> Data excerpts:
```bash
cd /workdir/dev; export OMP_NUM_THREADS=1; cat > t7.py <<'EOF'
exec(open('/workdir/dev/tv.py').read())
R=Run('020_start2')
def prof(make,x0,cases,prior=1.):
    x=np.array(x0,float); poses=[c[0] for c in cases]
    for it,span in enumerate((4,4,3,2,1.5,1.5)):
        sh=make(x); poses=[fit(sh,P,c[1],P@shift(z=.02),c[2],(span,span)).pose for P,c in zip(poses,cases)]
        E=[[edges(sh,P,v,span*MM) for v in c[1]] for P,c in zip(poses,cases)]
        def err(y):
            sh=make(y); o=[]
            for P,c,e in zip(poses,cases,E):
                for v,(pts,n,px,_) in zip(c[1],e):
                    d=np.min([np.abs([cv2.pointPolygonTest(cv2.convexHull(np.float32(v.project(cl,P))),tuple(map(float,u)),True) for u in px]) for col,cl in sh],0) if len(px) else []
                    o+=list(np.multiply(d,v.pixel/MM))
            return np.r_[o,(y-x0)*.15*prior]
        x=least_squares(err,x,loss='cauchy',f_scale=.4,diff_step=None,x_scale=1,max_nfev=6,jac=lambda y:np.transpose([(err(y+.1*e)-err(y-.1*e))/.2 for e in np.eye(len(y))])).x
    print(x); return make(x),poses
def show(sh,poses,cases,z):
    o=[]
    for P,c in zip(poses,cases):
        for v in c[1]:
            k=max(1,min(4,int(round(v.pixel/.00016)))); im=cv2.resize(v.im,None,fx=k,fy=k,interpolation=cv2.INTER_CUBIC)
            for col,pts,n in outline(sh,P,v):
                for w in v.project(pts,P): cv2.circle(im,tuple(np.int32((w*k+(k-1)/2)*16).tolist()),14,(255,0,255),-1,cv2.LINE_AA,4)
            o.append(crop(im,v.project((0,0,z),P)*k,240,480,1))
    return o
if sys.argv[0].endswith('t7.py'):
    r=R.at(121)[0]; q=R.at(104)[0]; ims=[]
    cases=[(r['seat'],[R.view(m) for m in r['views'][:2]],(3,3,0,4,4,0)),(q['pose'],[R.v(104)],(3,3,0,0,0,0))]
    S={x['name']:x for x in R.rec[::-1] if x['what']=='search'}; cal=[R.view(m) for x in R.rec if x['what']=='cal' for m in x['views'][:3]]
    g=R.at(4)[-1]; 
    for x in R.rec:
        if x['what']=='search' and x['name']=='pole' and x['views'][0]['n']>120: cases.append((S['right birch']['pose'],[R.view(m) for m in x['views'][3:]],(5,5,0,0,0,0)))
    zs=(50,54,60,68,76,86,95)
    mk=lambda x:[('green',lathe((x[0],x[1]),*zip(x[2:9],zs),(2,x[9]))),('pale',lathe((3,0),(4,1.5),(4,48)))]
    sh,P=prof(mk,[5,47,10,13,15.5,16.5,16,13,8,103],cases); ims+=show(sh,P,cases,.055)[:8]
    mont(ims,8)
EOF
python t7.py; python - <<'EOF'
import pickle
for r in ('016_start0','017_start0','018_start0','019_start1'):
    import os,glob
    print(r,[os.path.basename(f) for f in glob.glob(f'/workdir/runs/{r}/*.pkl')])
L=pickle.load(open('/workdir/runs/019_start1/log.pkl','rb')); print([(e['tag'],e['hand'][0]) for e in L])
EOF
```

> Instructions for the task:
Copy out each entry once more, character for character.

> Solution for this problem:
```bash
cd /workdir/dev; export OMP_NUM_THREADS=1; cat > t7.py <<'EOF'
exec(open('/workdir/dev/tv.py').read())
R=Run('020_start2')
def prof(make,x0,cases,prior=1.):
    x=np.array(x0,float); poses=[c[0] for c in cases]
    for it,span in enumerate((4,4,3,2,1.5,1.5)):
        sh=make(x); poses=[fit(sh,P,c[1],P@shift(z=.02),c[2],(span,span)).pose for P,c in zip(poses,cases)]
        E=[[edges(sh,P,v,span*MM) for v in c[1]] for P,c in zip(poses,cases)]
        def err(y):
            sh=make(y); o=[]
            for P,c,e in zip(poses,cases,E):
                for v,(pts,n,px,_) in zip(c[1],e):
                    d=np.min([np.abs([cv2.pointPolygonTest(cv2.convexHull(np.float32(v.project(cl,P))),tuple(map(float,u)),True) for u in px]) for col,cl in sh],0) if len(px) else []
                    o+=list(np.multiply(d,v.pixel/MM))
            return np.r_[o,(y-x0)*.15*prior]
        x=least_squares(err,x,loss='cauchy',f_scale=.4,diff_step=None,x_scale=1,max_nfev=6,jac=lambda y:np.transpose([(err(y+.1*e)-err(y-.1*e))/.2 for e in np.eye(len(y))])).x
    print(x); return make(x),poses
def show(sh,poses,cases,z):
    o=[]
    for P,c in zip(poses,cases):
        for v in c[1]:
            k=max(1,min(4,int(round(v.pixel/.00016)))); im=cv2.resize(v.im,None,fx=k,fy=k,interpolation=cv2.INTER_CUBIC)
            for col,pts,n in outline(sh,P,v):
                for w in v.project(pts,P): cv2.circle(im,tuple(np.int32((w*k+(k-1)/2)*16).tolist()),14,(255,0,255),-1,cv2.LINE_AA,4)
            o.append(crop(im,v.project((0,0,z),P)*k,240,480,1))
    return o
if sys.argv[0].endswith('t7.py'):
    r=R.at(121)[0]; q=R.at(104)[0]; ims=[]
    cases=[(r['seat'],[R.view(m) for m in r['views'][:2]],(3,3,0,4,4,0)),(q['pose'],[R.v(104)],(3,3,0,0,0,0))]
    S={x['name']:x for x in R.rec[::-1] if x['what']=='search'}; cal=[R.view(m) for x in R.rec if x['what']=='cal' for m in x['views'][:3]]
    g=R.at(4)[-1]; 
    for x in R.rec:
        if x['what']=='search' and x['name']=='pole' and x['views'][0]['n']>120: cases.append((S['right birch']['pose'],[R.view(m) for m in x['views'][3:]],(5,5,0,0,0,0)))
    zs=(50,54,60,68,76,86,95)
    mk=lambda x:[('green',lathe((x[0],x[1]),*zip(x[2:9],zs),(2,x[9]))),('pale',lathe((3,0),(4,1.5),(4,48)))]
    sh,P=prof(mk,[5,47,10,13,15.5,16.5,16,13,8,103],cases); ims+=show(sh,P,cases,.055)[:8]
    mont(ims,8)
EOF
python t7.py; python - <<'EOF'
import pickle
for r in ('016_start0','017_start0','018_start0','019_start1'):
    import os,glob
    print(r,[os.path.basename(f) for f in glob.glob(f'/workdir/runs/{r}/*.pkl')])
L=pickle.load(open('/workdir/runs/019_start1/log.pkl','rb')); print([(e['tag'],e['hand'][0]) for e in L])
EOF
```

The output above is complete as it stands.